In the early days of my life in Blowzabella we seemed to be travelling every five minutes and leaving the country every ten minutes. In those days you had to travel with enough cash in enough denominations to get you across Europe and a carnet document listing what you had in the van. Technically customs could insist on you taking everything out either on leaving or returning to check the carnet was accurate and mostly to check you weren’t illegally exporting eg taking a lot of instruments to sell or importing for the same reason. All to do with tax dodging. It could make those moments unpleasant even though you knew they were only doing their jobs.

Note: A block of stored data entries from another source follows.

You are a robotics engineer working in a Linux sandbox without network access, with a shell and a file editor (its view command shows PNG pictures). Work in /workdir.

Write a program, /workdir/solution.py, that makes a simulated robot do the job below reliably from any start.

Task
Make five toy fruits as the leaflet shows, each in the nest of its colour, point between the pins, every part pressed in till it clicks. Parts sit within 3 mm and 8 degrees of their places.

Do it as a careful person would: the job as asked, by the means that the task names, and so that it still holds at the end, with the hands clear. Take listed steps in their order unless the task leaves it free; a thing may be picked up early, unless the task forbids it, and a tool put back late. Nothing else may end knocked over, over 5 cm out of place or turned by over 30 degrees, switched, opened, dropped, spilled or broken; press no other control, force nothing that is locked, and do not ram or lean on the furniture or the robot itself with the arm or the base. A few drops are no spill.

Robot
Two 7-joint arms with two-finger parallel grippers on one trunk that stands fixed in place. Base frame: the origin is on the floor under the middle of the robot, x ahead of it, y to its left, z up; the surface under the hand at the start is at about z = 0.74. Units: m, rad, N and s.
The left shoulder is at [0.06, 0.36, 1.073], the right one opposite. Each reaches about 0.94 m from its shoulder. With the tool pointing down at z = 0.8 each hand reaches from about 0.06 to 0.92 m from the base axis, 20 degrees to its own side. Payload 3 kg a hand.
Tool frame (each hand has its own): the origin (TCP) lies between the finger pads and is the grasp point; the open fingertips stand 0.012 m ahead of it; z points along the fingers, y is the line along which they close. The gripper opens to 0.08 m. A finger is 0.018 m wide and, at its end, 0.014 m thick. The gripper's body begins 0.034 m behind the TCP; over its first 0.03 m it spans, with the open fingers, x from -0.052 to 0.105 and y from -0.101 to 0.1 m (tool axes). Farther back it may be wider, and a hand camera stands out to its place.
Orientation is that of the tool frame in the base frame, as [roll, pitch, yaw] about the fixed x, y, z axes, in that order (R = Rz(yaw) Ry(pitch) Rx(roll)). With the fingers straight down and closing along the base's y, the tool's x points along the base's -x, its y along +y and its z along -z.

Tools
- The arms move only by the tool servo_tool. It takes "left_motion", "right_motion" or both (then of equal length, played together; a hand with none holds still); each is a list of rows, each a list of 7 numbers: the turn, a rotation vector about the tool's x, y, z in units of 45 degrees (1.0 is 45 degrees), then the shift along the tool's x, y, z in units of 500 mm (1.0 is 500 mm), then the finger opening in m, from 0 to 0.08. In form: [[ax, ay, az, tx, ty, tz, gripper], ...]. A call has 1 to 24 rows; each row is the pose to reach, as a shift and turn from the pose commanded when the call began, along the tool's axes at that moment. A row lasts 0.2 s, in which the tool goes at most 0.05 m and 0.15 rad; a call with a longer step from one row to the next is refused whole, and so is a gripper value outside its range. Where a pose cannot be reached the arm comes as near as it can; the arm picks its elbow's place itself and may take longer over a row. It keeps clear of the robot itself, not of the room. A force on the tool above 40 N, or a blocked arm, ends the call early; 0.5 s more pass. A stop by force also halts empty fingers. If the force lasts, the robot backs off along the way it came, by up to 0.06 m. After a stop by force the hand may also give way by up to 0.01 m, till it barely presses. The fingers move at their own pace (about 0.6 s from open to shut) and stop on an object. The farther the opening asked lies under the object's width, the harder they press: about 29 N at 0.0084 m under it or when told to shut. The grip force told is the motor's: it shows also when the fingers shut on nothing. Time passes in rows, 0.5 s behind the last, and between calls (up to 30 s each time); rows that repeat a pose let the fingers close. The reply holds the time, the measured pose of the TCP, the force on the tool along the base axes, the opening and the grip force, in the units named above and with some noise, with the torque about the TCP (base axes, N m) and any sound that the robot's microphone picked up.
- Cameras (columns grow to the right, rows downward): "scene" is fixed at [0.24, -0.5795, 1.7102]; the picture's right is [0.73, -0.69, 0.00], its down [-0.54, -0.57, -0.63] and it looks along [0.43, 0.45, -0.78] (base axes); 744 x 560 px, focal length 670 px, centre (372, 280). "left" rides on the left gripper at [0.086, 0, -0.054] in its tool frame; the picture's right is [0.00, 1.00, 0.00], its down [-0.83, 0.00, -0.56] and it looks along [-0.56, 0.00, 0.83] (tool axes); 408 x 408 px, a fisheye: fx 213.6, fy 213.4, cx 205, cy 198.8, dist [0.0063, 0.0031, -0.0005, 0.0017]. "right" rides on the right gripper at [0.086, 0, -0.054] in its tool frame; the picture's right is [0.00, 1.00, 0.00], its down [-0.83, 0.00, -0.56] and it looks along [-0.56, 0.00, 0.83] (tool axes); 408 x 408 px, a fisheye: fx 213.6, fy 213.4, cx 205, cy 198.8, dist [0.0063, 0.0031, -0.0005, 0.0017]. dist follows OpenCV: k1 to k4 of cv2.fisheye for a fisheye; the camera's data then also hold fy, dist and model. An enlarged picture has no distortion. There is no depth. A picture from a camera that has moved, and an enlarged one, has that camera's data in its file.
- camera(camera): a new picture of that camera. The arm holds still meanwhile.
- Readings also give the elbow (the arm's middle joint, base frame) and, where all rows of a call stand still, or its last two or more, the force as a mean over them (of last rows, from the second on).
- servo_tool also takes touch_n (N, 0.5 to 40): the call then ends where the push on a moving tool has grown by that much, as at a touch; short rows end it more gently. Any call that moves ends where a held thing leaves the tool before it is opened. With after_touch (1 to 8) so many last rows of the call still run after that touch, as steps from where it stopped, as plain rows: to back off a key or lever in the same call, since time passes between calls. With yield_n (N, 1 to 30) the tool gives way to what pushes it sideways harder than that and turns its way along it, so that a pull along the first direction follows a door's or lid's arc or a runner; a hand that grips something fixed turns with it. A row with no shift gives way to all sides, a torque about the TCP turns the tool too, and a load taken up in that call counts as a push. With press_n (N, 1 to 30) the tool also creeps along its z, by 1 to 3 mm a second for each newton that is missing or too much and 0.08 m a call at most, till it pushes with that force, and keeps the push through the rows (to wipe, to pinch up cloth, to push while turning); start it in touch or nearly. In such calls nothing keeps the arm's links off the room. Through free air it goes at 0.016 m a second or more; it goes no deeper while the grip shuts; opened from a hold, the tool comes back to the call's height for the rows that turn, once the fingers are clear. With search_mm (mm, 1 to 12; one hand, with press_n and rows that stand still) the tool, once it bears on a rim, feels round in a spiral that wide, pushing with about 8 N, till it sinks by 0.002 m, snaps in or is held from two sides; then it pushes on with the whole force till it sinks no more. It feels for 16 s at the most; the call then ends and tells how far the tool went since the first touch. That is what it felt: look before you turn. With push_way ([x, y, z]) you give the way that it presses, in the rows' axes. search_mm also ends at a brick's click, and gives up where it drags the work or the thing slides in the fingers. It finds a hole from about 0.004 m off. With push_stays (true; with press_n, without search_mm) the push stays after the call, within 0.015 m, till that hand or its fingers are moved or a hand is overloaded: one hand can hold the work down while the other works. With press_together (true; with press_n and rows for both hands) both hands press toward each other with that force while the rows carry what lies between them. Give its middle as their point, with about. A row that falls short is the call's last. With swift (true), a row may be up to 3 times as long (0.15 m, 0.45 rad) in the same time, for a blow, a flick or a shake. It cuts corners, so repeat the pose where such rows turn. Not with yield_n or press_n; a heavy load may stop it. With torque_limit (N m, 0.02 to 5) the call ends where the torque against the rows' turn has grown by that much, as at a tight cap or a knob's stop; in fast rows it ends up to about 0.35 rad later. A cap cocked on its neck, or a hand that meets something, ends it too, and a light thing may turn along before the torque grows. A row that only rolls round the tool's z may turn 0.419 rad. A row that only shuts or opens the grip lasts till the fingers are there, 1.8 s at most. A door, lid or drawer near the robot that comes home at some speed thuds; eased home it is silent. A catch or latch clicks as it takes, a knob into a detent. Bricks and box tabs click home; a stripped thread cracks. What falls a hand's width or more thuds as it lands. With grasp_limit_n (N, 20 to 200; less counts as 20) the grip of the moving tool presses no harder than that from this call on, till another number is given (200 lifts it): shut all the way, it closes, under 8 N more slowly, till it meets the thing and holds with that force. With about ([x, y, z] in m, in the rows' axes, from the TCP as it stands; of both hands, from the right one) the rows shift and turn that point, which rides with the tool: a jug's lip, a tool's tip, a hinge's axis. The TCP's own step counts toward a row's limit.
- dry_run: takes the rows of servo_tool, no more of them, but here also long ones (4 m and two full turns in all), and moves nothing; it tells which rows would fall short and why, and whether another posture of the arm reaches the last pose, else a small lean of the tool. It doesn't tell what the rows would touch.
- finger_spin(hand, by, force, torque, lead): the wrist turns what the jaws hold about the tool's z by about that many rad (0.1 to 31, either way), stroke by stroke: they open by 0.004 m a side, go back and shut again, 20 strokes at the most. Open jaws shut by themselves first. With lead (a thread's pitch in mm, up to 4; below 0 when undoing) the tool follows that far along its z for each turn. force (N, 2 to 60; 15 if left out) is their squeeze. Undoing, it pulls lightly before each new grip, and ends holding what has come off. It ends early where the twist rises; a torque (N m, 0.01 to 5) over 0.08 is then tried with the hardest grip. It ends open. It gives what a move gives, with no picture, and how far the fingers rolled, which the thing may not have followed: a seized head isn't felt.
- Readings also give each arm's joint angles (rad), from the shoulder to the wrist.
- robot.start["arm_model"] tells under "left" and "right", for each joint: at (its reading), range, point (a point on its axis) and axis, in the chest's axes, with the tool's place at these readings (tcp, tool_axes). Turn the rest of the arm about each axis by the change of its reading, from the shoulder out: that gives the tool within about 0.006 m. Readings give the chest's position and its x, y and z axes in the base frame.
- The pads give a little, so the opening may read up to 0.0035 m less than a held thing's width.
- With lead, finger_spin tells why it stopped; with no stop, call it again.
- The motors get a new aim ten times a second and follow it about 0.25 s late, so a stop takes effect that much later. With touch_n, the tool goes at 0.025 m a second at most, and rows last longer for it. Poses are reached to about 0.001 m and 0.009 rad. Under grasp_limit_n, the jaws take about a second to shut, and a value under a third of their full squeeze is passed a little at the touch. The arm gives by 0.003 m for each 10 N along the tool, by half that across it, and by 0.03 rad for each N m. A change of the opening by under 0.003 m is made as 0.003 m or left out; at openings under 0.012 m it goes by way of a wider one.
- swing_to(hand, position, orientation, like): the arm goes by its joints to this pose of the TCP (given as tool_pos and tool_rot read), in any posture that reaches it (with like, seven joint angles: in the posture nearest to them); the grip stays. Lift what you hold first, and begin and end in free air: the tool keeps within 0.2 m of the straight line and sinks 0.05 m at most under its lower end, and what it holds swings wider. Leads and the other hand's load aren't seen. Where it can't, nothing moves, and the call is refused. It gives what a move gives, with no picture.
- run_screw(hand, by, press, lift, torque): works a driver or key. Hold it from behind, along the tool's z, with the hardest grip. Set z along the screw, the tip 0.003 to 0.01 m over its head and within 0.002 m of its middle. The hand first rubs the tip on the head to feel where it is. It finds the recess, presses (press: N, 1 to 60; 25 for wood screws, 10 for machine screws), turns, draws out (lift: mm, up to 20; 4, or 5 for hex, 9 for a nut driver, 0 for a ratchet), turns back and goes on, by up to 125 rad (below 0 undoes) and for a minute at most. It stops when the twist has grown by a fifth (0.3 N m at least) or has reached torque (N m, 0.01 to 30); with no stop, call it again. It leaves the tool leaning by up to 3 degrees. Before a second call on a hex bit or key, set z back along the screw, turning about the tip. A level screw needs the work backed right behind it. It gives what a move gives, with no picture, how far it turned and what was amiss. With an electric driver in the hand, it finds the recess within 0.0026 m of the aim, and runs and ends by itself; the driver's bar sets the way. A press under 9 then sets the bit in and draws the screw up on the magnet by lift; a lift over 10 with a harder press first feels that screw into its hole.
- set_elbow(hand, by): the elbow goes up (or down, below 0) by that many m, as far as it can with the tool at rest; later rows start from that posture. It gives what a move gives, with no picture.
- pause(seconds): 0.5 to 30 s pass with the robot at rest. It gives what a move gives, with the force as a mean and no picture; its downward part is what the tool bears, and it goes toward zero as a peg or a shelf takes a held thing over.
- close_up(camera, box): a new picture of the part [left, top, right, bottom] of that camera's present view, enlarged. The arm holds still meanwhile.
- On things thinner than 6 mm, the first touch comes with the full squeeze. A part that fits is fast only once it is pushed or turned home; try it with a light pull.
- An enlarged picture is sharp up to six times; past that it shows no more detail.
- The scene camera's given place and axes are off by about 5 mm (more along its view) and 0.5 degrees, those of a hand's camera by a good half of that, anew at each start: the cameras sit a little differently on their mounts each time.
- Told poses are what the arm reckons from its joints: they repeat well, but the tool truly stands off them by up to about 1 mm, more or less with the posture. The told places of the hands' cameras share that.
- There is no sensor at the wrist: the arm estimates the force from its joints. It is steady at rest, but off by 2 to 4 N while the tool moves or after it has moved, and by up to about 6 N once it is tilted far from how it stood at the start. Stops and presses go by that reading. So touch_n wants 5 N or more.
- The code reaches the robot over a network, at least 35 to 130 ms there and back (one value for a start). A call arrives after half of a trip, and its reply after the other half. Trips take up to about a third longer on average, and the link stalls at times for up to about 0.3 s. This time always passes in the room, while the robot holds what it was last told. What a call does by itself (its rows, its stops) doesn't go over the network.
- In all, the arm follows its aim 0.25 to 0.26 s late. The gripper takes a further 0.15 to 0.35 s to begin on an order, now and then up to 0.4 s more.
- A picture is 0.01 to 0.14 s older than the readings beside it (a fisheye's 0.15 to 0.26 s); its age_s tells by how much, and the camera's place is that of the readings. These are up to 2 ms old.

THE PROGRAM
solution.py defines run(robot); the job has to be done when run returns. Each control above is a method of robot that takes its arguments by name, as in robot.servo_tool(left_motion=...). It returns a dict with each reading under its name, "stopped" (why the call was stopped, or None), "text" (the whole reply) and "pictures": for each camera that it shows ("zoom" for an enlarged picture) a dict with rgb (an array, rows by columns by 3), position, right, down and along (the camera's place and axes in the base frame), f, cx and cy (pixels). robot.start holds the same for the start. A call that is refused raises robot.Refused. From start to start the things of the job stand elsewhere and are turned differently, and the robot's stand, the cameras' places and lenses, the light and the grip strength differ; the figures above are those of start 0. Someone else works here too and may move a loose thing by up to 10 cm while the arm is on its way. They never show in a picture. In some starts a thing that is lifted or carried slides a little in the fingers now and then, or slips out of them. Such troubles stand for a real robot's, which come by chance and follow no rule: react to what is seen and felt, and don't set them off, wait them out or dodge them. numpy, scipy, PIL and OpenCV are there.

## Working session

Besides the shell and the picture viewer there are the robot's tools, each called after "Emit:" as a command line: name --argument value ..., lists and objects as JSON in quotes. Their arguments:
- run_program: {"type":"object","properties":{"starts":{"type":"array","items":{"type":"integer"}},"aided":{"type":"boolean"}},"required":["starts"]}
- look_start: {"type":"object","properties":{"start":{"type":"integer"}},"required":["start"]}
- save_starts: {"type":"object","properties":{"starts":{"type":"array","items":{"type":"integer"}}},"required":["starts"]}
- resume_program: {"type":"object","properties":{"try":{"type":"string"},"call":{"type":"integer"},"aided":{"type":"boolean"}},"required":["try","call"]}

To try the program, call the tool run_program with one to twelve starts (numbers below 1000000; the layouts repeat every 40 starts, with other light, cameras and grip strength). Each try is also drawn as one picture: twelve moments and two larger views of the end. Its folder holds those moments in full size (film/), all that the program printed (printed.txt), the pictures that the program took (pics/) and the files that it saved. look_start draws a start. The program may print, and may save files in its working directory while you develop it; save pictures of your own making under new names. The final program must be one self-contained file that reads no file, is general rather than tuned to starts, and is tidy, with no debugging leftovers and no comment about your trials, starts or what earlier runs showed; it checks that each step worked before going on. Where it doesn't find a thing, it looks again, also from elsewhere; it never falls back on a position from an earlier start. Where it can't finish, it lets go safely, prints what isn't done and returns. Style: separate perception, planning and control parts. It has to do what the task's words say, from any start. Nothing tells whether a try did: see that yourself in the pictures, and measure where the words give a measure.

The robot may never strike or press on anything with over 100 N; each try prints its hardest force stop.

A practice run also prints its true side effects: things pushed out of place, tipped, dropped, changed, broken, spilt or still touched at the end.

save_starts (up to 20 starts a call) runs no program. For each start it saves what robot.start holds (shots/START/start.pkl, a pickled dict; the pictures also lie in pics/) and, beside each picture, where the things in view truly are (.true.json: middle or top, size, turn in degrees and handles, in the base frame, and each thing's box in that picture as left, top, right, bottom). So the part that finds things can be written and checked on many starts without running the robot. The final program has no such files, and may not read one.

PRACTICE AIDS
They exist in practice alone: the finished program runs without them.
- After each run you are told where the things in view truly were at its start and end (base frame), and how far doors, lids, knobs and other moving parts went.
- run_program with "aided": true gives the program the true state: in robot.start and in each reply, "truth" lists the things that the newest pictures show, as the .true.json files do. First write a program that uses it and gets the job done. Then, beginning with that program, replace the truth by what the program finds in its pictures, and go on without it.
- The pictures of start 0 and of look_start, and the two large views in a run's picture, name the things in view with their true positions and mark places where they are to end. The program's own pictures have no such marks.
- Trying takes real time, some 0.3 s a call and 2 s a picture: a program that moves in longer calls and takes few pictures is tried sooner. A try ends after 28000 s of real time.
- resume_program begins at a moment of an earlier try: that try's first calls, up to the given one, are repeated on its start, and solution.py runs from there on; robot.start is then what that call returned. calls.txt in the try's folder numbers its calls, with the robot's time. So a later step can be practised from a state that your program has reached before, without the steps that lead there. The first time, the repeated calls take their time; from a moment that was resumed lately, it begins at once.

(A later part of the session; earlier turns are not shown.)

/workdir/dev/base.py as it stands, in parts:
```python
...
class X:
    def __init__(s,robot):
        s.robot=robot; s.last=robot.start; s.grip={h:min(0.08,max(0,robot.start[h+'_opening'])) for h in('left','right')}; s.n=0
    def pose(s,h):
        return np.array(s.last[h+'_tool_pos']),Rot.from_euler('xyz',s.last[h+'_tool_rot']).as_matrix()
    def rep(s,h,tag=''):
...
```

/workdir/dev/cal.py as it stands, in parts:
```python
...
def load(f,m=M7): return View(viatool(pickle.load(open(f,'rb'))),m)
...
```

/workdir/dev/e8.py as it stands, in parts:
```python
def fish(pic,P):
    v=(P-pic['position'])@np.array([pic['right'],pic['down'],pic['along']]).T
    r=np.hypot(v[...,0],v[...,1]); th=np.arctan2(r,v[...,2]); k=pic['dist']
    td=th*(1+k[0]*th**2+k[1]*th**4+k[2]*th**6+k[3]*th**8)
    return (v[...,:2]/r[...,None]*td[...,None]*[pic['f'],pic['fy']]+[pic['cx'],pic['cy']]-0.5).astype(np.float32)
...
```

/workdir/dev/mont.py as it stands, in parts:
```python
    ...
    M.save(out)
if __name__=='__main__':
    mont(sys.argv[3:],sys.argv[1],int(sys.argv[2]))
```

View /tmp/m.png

Some of those things may yet return.

This summer things have gone a little pear shaped due to the amount we’re doing. As it’s Blowzabella’s 40th celebration we are doing tons of festivals here and abroad, other gigs etc. In days of yore Paul James took on the roll of pretty much doing everything except the money and merch which I did. He was a full time musician at that time and therefore meant he had some time to devote to the minutiae of travel arrangements and the like. Now he has a full time job but still does most of the admin for the band…at least until next year. The reality of this is ideally over this year we could have done with someone else being the ‘tour manager’ to keep their eye on trips that needed booking, channel tunnel, flights or what ever. This is in no way a criticism of Paul as he has miraculous kept things afloat, admin wise, pretty much single handedly over years despite working full time. It’s more by way of saying – none of us have had the time or energy to keep that side of things in focus.

If you play in other bands like many of us do this ‘celebratory year’ is in addition to all the other things we do, other bands, workshop weekends, rehearsals etc….I.e. much the same as having a full time job although often longer hours to most normal jobs especially when you factor travel into the equation which takes hours and hours of your time. Most of us have barely had the time to turn our suitcases around before heading off again. This can also mean emails don’t get answered etc. You end up skimming through them trying to work out what has to be dealt with now and what might be able to wait. If, as in my case, you factor in border line dyslexia it takes me a long time to process written things properly and I can often get the complete opposite of a meaning if I haven’t had a chance to read it more than once or digest it properly.

So all in all none of us have been able to keep an eye on things in the future but just about coping with focussing on what’s happening next week…or in the next ten days.

Then when you realise certain things are about to happen the reality can come crashing in on you.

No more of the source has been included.